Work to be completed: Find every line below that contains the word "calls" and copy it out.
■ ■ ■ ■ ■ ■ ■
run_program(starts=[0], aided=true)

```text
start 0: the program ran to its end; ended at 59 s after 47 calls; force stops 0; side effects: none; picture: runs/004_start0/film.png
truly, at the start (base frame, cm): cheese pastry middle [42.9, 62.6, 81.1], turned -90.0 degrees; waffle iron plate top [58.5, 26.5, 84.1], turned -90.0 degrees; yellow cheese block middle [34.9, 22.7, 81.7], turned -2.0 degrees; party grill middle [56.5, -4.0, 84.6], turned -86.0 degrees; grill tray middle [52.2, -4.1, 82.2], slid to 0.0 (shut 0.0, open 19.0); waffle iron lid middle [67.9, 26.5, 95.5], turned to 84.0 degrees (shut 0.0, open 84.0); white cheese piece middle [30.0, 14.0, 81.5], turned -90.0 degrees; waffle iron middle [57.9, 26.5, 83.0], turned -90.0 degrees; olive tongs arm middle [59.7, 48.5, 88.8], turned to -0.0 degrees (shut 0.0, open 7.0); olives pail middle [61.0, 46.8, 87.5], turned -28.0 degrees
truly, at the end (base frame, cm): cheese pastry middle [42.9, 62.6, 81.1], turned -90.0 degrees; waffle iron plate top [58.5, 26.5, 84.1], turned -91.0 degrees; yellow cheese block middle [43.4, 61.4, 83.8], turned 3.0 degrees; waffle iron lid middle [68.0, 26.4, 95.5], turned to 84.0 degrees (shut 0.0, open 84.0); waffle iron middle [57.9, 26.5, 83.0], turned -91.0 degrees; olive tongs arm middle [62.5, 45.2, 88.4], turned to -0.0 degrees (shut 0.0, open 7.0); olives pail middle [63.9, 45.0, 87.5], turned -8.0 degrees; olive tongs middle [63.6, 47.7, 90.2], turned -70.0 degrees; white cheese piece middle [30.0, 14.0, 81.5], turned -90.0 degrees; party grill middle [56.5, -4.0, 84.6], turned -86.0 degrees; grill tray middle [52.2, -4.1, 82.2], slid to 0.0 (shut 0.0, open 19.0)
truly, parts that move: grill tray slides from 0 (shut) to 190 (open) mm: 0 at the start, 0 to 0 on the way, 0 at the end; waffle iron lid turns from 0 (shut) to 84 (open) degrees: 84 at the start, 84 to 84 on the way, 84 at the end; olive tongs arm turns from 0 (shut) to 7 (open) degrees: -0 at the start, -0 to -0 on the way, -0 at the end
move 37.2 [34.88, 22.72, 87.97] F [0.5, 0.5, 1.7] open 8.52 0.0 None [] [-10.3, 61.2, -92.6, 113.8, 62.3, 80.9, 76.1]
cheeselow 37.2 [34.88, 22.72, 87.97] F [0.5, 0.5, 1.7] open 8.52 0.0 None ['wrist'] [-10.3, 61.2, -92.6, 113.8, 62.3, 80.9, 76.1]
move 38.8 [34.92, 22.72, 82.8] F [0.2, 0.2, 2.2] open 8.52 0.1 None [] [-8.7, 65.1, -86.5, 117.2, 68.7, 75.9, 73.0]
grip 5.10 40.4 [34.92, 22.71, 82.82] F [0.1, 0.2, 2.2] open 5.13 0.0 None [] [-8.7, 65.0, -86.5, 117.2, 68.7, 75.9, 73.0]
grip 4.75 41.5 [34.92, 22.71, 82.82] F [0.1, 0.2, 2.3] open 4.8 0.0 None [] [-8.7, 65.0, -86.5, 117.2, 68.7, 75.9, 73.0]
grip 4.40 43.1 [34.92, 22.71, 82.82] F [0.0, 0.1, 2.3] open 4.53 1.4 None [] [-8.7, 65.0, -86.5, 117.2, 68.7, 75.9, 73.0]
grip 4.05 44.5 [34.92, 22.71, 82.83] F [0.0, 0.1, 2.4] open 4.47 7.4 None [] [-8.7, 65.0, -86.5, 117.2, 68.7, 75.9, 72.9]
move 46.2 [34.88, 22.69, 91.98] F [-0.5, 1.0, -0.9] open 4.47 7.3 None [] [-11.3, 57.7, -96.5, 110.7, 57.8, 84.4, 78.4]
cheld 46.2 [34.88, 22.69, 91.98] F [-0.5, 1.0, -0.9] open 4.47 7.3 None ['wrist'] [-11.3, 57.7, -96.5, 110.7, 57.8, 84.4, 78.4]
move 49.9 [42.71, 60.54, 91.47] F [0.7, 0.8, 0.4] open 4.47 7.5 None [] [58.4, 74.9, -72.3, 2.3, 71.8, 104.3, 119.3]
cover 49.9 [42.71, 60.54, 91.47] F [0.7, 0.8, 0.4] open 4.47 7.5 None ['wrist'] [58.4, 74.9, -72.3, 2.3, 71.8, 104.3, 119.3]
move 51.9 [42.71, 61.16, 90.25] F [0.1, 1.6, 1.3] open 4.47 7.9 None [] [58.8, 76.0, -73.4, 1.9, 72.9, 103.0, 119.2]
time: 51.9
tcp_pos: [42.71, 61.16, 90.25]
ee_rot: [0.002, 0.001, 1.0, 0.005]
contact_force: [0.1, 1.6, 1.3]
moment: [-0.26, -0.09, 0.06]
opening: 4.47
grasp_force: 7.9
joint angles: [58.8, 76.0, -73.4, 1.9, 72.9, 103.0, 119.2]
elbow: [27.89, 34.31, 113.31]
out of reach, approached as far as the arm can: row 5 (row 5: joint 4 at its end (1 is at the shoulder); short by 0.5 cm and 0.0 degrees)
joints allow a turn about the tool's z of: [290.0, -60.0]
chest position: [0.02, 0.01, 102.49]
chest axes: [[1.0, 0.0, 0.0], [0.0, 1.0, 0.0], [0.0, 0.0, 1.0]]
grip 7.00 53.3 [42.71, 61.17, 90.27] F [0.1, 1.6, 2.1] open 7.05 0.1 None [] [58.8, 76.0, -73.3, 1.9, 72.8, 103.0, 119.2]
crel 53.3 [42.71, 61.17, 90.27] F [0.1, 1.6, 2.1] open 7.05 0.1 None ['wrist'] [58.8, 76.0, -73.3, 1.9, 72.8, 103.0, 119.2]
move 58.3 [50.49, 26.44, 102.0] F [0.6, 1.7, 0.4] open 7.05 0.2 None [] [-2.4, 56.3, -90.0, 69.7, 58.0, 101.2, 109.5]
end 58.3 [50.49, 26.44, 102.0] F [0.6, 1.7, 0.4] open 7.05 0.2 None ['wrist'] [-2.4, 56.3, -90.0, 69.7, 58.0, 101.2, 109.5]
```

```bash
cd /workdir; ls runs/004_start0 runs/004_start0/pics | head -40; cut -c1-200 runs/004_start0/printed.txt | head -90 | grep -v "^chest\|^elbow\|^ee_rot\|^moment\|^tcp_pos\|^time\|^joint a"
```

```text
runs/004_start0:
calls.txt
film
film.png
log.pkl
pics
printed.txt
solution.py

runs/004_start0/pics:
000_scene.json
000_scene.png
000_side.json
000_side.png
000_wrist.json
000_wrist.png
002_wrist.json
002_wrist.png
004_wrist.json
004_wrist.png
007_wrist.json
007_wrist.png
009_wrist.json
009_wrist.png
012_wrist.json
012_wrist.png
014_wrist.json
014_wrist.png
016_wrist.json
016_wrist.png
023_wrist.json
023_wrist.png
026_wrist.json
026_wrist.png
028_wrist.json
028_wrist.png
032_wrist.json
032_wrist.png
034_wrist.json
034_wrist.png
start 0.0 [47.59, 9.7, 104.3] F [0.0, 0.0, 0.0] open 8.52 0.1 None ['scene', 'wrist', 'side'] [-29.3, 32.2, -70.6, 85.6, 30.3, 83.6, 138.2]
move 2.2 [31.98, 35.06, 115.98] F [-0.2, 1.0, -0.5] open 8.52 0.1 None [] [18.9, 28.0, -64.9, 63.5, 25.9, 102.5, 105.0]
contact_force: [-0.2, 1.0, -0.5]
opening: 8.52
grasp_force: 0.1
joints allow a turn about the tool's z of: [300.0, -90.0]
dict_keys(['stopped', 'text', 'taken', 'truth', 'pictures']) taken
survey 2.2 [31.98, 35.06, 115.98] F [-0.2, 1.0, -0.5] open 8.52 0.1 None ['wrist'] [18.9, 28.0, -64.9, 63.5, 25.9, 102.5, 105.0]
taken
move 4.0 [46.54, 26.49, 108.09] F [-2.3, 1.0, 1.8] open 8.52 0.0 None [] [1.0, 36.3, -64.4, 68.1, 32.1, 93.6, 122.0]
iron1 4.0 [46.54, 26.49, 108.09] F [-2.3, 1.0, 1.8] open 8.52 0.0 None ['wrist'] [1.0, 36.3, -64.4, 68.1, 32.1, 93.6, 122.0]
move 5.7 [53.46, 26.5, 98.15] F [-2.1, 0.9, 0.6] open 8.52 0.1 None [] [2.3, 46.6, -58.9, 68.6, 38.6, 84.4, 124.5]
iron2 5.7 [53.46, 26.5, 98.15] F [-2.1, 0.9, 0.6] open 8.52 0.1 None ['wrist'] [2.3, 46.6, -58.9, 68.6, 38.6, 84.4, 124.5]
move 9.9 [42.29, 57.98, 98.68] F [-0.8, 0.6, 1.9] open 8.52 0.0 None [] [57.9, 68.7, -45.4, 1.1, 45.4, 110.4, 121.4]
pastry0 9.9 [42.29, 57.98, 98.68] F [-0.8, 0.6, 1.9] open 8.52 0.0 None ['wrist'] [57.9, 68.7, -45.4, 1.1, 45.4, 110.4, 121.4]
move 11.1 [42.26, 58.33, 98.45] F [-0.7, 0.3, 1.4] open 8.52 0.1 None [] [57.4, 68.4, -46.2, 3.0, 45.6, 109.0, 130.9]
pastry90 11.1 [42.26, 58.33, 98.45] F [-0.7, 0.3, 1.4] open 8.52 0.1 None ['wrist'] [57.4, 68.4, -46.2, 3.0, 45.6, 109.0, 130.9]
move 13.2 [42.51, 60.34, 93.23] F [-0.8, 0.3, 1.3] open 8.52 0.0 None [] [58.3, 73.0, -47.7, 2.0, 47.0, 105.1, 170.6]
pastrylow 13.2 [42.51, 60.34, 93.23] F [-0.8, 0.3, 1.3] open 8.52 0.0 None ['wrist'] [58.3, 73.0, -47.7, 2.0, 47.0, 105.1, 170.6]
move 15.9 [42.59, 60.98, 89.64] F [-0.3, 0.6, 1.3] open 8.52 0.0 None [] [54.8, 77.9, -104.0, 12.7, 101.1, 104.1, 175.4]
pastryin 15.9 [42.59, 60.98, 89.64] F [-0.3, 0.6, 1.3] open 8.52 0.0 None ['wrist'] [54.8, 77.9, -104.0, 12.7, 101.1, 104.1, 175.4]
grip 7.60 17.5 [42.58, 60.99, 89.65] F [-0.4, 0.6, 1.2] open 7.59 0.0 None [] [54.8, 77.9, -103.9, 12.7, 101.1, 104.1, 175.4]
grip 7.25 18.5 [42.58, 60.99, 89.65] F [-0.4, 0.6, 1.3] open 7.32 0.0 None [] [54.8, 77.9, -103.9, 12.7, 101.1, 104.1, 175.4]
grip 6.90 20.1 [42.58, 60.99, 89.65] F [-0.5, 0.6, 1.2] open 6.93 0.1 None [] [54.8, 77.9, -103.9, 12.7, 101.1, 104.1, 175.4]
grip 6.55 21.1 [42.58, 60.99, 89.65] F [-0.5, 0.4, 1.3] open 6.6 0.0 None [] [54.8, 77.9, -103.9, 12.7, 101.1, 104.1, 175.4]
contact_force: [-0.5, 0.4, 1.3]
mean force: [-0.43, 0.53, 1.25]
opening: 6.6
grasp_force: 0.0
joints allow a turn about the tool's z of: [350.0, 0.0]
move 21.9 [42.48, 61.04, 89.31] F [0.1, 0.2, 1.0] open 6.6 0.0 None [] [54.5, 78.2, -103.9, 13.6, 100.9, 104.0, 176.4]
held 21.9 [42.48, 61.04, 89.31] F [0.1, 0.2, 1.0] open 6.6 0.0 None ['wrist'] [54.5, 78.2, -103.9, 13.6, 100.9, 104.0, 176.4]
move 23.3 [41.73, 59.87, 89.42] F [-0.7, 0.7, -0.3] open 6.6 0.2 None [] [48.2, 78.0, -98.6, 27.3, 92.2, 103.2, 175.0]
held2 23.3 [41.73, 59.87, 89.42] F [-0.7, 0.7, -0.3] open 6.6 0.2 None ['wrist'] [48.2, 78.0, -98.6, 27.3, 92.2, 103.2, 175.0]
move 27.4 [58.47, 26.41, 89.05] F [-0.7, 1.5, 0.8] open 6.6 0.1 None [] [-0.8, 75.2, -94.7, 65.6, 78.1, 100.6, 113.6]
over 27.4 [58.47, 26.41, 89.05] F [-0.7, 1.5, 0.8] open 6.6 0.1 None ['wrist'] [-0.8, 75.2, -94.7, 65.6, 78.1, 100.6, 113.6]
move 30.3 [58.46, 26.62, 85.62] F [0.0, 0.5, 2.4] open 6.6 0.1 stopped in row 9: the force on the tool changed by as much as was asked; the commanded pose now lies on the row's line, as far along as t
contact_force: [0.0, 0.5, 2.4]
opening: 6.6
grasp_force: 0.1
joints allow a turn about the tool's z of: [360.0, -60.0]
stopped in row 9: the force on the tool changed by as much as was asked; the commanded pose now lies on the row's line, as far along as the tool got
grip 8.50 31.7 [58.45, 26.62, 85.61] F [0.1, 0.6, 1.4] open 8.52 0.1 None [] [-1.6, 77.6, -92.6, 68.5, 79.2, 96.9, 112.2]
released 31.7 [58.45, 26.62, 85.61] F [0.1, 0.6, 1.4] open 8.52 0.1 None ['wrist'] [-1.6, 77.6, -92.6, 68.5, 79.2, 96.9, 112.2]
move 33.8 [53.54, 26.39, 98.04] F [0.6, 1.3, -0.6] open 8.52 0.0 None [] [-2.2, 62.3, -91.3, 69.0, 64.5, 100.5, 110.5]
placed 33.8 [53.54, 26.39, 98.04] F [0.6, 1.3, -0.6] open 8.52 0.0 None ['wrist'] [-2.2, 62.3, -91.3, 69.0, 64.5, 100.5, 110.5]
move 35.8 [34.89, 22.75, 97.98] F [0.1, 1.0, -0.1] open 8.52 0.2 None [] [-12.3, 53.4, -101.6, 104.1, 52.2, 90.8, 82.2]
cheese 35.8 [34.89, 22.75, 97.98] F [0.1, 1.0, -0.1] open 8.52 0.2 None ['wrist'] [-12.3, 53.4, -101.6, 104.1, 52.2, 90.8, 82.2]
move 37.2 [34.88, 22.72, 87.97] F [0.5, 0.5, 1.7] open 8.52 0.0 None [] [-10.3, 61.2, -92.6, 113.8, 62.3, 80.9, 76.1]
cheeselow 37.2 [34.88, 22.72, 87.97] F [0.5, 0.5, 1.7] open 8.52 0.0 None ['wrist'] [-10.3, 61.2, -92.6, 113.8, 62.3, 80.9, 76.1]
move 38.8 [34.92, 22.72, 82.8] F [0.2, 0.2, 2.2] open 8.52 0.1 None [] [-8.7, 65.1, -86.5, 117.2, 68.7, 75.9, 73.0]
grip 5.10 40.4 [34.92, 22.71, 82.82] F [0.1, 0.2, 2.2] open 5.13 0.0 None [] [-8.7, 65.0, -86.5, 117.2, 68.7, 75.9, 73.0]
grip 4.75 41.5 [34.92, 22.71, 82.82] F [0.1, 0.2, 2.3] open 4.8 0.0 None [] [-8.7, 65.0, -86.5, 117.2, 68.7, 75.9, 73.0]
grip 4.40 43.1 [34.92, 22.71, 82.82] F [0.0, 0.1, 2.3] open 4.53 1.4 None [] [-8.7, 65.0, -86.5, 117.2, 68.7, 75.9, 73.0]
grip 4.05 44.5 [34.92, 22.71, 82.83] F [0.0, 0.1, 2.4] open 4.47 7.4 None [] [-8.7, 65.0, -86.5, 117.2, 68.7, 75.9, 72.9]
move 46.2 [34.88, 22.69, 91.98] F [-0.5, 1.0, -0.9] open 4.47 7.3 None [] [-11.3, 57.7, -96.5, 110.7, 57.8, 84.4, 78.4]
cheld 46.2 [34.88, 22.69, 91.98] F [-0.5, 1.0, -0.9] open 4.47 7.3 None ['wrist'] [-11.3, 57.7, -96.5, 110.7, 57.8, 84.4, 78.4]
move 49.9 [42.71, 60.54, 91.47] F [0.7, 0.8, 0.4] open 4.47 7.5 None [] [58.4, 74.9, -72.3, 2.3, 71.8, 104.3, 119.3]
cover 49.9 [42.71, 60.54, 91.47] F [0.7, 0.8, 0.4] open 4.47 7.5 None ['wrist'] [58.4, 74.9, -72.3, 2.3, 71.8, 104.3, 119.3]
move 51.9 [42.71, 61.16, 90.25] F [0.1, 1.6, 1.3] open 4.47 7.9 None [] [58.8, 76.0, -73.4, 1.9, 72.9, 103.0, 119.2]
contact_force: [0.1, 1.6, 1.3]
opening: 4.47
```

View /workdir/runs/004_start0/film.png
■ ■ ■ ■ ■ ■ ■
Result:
start 0: the program ran to its end; ended at 59 s after 47 calls; force stops 0; side effects: none; picture: runs/004_start0/film.png
calls.txt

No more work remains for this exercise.